Sophia Dembling 03.10.09 | 5:32 PM ET

Hi Seong Kim—I definitely see your point and would never argue that this is my best post ever : ), but I do think these blogs are a little different from the main content of the site.

My goal (and I think Jenna would agree) for Flyover America is to make people think of places all over America, make them curious about seeing all that’s here, and generally, over time, paint a picture of America. (Plus being entertaining.) I think writing about place, and being travel-ish, works towards that goal.

After all, Darrin here is already planning a trip to Houston for cricket season. (Late summer and fall, Darrin. And did you know crickets can kick up a stench?)

And, in the strictly practical sense, Flyover America requires four posts a week. We can’t write travelogue for all of them or we would be traveling too much to earn a living.

Seong Kim 03.10.09 | 5:46 PM ET

I didn’t mean to knock your post at all.  I probably should have posted my comment somewhere else since it doesn’t have so much to do with the travel blog as much as it was just a general comment for the site.  No knock against your writing intended.

Jim Benning 03.10.09 | 6:12 PM ET

Hi Seong Kim,

I liked Sophia’s post, and I also think you make a fair point about the site overall. It’s a work-in-progress, and we’ll keep your feedback in mind. As you know, we’re suckers—all of us here—for writing that evokes discovery.

Michael Yessis 03.10.09 | 10:42 PM ET

Thanks for the feedback, Seong Kim. I don’t have much to add to the comments from Jim and Sophia, except for this: I think we’ve got some of that real solid travel writing you speak of in the queue in the coming weeks and months. I think you’ll like it.

Sophia Dembling 03.10.09 | 11:07 PM ET

Just one last thought—a lot of the discovery here happens in the wonderful comments. The comments on the Detroit post are really fascinating and even moving. I’m discovering!

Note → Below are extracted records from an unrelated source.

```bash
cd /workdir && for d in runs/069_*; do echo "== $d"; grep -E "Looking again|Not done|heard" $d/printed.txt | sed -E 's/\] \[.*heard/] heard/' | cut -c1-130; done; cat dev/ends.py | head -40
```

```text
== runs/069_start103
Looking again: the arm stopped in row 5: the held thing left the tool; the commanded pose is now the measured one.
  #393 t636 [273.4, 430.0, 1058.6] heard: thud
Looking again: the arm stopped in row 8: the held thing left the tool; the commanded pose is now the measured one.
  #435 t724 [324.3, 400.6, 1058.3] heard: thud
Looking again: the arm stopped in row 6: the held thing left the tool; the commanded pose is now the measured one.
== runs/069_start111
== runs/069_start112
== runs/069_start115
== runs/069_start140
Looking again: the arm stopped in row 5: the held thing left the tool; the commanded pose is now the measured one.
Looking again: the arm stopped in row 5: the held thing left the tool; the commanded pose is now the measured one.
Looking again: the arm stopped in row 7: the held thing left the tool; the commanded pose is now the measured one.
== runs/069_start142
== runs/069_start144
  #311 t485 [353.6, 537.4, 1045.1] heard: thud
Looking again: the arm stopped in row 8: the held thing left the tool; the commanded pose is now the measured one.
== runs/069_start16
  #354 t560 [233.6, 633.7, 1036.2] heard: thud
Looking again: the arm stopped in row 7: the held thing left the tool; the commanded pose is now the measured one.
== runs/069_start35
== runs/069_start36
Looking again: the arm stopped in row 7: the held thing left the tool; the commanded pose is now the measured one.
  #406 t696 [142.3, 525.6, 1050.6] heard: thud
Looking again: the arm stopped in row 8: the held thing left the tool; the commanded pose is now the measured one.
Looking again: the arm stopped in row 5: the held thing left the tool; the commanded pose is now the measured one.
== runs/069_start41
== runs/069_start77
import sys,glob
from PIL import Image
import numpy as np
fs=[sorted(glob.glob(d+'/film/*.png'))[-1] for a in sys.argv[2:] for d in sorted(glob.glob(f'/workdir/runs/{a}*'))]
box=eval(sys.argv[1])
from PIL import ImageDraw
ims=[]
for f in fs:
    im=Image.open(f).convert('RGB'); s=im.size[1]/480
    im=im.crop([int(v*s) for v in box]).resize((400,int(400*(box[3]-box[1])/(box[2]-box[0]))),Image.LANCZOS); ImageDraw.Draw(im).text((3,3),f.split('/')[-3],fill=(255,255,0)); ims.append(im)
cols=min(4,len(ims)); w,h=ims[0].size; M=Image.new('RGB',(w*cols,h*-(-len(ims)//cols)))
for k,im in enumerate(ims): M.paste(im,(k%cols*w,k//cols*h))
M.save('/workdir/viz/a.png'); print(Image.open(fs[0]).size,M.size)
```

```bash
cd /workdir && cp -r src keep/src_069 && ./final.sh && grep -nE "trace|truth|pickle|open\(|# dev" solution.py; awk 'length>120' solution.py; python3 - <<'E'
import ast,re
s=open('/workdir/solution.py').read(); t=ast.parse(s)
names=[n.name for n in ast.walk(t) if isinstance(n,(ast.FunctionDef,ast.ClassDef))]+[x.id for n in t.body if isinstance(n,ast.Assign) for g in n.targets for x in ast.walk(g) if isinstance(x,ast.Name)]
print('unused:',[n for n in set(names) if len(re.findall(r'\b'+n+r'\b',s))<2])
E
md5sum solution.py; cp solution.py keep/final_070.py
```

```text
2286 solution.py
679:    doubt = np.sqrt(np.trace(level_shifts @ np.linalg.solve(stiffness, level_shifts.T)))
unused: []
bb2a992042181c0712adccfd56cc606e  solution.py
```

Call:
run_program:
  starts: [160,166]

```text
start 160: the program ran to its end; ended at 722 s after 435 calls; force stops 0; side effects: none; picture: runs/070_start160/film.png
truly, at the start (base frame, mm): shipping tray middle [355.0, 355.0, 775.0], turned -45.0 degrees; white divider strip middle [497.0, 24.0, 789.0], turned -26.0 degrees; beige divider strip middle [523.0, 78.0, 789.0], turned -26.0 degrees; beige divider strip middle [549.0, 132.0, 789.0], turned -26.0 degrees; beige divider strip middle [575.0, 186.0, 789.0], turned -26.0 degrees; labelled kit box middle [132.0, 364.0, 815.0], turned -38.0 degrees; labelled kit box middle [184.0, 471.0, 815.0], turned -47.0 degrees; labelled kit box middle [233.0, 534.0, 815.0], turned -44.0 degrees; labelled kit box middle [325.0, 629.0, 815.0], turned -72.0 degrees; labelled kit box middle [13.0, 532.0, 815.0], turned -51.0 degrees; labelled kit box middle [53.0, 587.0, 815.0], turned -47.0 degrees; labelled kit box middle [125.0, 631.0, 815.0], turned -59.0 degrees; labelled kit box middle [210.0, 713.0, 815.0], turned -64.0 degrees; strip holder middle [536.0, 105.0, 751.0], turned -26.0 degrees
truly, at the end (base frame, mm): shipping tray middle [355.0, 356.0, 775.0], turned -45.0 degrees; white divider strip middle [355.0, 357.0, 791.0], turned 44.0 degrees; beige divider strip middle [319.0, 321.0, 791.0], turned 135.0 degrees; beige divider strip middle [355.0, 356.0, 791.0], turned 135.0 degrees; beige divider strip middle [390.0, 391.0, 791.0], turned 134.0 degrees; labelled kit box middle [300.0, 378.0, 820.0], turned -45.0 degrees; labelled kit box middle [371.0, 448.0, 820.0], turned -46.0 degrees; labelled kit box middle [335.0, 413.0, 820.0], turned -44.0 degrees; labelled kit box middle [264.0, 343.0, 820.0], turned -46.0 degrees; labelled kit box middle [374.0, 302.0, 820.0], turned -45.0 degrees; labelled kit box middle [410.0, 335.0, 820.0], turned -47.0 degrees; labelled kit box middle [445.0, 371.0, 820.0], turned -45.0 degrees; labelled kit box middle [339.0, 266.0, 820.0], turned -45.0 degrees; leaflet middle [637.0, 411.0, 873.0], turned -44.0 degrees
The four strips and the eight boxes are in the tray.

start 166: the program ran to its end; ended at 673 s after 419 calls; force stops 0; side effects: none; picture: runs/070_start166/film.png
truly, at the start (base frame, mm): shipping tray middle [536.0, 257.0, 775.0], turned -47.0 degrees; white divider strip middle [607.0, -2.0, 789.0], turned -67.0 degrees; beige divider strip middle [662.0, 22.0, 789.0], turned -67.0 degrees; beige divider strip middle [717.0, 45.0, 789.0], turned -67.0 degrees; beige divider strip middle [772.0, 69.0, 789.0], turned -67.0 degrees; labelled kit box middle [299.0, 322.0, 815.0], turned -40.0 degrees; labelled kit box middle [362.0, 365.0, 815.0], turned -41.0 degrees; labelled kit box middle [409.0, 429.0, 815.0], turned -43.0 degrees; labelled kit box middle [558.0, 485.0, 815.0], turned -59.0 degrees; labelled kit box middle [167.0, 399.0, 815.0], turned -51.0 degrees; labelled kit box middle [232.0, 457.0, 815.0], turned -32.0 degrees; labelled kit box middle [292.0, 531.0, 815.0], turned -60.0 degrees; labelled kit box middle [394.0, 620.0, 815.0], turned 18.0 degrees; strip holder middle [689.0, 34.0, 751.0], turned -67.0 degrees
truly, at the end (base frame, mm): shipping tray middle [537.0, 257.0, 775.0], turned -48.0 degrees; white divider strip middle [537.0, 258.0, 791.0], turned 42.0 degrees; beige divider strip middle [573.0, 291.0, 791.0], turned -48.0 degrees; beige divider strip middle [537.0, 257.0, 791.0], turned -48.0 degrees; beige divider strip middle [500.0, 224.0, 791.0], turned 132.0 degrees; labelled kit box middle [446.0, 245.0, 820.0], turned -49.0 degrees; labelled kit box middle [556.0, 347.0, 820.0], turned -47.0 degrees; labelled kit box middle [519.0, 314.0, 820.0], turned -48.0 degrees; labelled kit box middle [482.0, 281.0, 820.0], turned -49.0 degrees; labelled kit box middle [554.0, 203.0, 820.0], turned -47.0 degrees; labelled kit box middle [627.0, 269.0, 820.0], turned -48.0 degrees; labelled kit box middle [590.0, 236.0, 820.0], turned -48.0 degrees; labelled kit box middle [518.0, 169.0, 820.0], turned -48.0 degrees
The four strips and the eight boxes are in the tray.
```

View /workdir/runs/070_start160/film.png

Thanks Seong Kim. I do look forward to getting back on the road for more discovery. Life has conspired to keep me in front of my computer, traveling vicariously, the last couple of months.

Stay tuned.

Vicky Hastings 03.11.09 | 1:17 PM ET

We’re on the verge of spring in the Willamette Valley. It’s sunny and clear here today. Last week it felt like spring was already here. The buds are out and flowers about to burst into bloom. Better yet, it’s still light out when we go home from work! Thank you, Daylight Savings Time!

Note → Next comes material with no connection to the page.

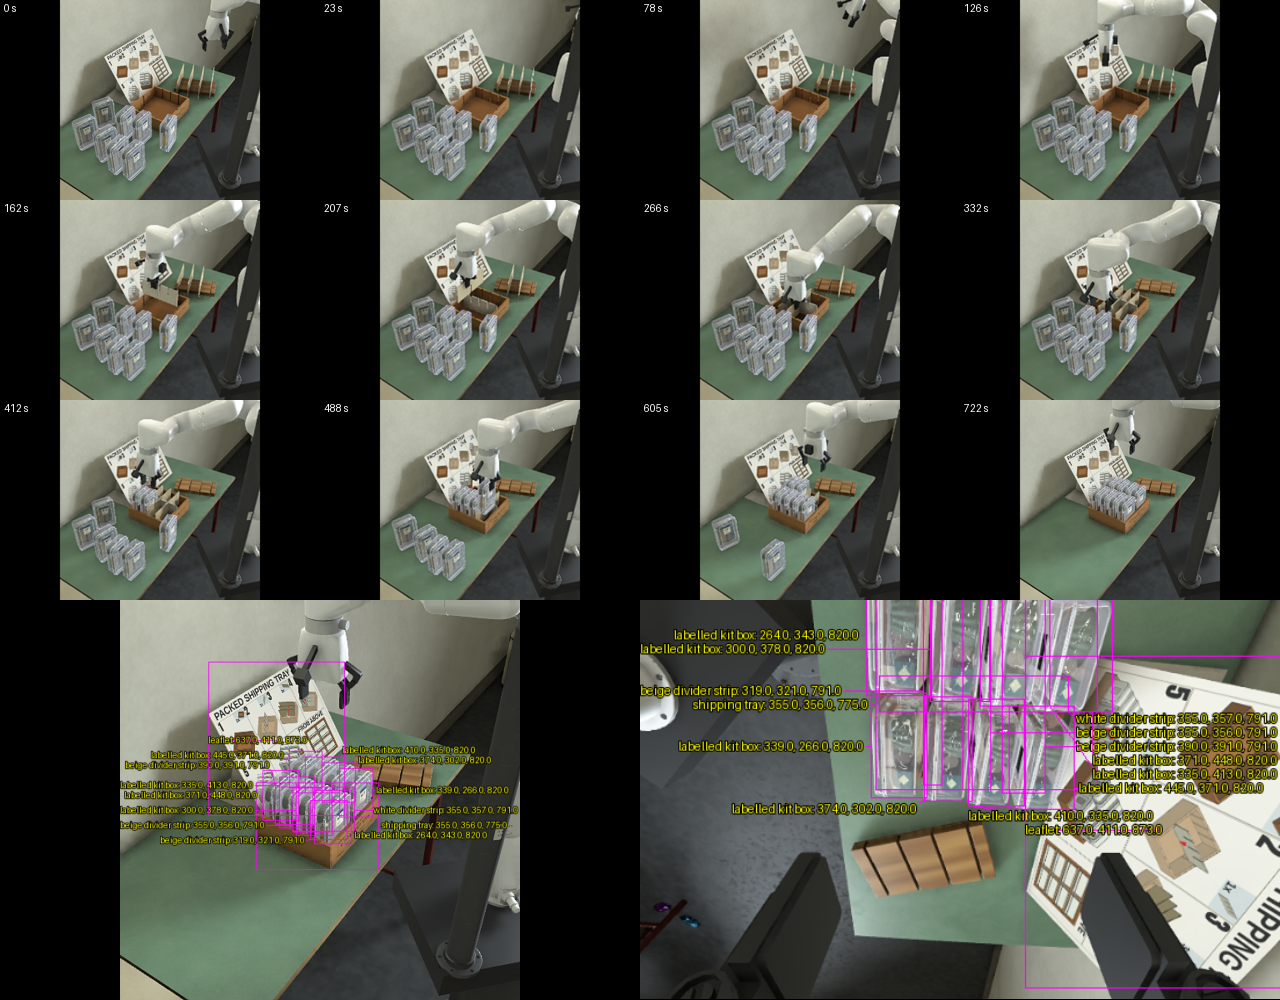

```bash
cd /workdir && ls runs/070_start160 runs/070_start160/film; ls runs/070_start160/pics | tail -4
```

Sophia Dembling 03.11.09 | 1:19 PM ET

I like springing ahead, too, once I adjust my sleeping and eating patterns. I love long summer evenings.

I bet the air smells really good there. And I love your wine, BTW.

Vicky Hastings 03.11.09 | 1:47 PM ET

Every time I return to Oregon after being in another state, the first thing I notice is the crisp, fresh air—and breathe deeply!

Let me know when you’re planning a trip here so you can do the same!


Doug Terry 03.12.09 | 4:47 PM ET

Spring is the season that makes every absent Texan long to return. The air seems to move with a warm caress across the face, the lonely plains and hills ache with beauty and the peculiar emptiness of the soul that Texas causes in many seems, for the moment, to be alright.  The flowers erupt, the grass turns deep green (waiting for summer when it will all go light brown and dead). Big puffy white clouds float across the blue sky and almost anything seems possible in the season ahead.

It should be understood by all that Texas is many different places. There is really no such thing as “north Texas” or “south Texas”. There is, however, a north-east Texas, a north-central Texas and a north -west Texas and, also, a far north-west Texas (the panhandle). So, the seasons mean different things in this big place that seems to run without end from the bayous of Louisiana to the mountains in the south-west.

There is one part of Texas that, at this season, sticks in my mind. It is the part west of Ft. Worth before the desert emptiness of west Texas takes hold, the part of Texas, running to the south, that is still considered part of the great American plains. It is there that people feel happy, pleasantly at peace, for no other reason than they are there, in the plains and with themselves. Texas can be brutal, ugly and, in parts, strike the eastern eye as little more than scattered industrial dumping sites. The plains of Texas are something to behold and even something more to hold and enjoy, if only for a season.